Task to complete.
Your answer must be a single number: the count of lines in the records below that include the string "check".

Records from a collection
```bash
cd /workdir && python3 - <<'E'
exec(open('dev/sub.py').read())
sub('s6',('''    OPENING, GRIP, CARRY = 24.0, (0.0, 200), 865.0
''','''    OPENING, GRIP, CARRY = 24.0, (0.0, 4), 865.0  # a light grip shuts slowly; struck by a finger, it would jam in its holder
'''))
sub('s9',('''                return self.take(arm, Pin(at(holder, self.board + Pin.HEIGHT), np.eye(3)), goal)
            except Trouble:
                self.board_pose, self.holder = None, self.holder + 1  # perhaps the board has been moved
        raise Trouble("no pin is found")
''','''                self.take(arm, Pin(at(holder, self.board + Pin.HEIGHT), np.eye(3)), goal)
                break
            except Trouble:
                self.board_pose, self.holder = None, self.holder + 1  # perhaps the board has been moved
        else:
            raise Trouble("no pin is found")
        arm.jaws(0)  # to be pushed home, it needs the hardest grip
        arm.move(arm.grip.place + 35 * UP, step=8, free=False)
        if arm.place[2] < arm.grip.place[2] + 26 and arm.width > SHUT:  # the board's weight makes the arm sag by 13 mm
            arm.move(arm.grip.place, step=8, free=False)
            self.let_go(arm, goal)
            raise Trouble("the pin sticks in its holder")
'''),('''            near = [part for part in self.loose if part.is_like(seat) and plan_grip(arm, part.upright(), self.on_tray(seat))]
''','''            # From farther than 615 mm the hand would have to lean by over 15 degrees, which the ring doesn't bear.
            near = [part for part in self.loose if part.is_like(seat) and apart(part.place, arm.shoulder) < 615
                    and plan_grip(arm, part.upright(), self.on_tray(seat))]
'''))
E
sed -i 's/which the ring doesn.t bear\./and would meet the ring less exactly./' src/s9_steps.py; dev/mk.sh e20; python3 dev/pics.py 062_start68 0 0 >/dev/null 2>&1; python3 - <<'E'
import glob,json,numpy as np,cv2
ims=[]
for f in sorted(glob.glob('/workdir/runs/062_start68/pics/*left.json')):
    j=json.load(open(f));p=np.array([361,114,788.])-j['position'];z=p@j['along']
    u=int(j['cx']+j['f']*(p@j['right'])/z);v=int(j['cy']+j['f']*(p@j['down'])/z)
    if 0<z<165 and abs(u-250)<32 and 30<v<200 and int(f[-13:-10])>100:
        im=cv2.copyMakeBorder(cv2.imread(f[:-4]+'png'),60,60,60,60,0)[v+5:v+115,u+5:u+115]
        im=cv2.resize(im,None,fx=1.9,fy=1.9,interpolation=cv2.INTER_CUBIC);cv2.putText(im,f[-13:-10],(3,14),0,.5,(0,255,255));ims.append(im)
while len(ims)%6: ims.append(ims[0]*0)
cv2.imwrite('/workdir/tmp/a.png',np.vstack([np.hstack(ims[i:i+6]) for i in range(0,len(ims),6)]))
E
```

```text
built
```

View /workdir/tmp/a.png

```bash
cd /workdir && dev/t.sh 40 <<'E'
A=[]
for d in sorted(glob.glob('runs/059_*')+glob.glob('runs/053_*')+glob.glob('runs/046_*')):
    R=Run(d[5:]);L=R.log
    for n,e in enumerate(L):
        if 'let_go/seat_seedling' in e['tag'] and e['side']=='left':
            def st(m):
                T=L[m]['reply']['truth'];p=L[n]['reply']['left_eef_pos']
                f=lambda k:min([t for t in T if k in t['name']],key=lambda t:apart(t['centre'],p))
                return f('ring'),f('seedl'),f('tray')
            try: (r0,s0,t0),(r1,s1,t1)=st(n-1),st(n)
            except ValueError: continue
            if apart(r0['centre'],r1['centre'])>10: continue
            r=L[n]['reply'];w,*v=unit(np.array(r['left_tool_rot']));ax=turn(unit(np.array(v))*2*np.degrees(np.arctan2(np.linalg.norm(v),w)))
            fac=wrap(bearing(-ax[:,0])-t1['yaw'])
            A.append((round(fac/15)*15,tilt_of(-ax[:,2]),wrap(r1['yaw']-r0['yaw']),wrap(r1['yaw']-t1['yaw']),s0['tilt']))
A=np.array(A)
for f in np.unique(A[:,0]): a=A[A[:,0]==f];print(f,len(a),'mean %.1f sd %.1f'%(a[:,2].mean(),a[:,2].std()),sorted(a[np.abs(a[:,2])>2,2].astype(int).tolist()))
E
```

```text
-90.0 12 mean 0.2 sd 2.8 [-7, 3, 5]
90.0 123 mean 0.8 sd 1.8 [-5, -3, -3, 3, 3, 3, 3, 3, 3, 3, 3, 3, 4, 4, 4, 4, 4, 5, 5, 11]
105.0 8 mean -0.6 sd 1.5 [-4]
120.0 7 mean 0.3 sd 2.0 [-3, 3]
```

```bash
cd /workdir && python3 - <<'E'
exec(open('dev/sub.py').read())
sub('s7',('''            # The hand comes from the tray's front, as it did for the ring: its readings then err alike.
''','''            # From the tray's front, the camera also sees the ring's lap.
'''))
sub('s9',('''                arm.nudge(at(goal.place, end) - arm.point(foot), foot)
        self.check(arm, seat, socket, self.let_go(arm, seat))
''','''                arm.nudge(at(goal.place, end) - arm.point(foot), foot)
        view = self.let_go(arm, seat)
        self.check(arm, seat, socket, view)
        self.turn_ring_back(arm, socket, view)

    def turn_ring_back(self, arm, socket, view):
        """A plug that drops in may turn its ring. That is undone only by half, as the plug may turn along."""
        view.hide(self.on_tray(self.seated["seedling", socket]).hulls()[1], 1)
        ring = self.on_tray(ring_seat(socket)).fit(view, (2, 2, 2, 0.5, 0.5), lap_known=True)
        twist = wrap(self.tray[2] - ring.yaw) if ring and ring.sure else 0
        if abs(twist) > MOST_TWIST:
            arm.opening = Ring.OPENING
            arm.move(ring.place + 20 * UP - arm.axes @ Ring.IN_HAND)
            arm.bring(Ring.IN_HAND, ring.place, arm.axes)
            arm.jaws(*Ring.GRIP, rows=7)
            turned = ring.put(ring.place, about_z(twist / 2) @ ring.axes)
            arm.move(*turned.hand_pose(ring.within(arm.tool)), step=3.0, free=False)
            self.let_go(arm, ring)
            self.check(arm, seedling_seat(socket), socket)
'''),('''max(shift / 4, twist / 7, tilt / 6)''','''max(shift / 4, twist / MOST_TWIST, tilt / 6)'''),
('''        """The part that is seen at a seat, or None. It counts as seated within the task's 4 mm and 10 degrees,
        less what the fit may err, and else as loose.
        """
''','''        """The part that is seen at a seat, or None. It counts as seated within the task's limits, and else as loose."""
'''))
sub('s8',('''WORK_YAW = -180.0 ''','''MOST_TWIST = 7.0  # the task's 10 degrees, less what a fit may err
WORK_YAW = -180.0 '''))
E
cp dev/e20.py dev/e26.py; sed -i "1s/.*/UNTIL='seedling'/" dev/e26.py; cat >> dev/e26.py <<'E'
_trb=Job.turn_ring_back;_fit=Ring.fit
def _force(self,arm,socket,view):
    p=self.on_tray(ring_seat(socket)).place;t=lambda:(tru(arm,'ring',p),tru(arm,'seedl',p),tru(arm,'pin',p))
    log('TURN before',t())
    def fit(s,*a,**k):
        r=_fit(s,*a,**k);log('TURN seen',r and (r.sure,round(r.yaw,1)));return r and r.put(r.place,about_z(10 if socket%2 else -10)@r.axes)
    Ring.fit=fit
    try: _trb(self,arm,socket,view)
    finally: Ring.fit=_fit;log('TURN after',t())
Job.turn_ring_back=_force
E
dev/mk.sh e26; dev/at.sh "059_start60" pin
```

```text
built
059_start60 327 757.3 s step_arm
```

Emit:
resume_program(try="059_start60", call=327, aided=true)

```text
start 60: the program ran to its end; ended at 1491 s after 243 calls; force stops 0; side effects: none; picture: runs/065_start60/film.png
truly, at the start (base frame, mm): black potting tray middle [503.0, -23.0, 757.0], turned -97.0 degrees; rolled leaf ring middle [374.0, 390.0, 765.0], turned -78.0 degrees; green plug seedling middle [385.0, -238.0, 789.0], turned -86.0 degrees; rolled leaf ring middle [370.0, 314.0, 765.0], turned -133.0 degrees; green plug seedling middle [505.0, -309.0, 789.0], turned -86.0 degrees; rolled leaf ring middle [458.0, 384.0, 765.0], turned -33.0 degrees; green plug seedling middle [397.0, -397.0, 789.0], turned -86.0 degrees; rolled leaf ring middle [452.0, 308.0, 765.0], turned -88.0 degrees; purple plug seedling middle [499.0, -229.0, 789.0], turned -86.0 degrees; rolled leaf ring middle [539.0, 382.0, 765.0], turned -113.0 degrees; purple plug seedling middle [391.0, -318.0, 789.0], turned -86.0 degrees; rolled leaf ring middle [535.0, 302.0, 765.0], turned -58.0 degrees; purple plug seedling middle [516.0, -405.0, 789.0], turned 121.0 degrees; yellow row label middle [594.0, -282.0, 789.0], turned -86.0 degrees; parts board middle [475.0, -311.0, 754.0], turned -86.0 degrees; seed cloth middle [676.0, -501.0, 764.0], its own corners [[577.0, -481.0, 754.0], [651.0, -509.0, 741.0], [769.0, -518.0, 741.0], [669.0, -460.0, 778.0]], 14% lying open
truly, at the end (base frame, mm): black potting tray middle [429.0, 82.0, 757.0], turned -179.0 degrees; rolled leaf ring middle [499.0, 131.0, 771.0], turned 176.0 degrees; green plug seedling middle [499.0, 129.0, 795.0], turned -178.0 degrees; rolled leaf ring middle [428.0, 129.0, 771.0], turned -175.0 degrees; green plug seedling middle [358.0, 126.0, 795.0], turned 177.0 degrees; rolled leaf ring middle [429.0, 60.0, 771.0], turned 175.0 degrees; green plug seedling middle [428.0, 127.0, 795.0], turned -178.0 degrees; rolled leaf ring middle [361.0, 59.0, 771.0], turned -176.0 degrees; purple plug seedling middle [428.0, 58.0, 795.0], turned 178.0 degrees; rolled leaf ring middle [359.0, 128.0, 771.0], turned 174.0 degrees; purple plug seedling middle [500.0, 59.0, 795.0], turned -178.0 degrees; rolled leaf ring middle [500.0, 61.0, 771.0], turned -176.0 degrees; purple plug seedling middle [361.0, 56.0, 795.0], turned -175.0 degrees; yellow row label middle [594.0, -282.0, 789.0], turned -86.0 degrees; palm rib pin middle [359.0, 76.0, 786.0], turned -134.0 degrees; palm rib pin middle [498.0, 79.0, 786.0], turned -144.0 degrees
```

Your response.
3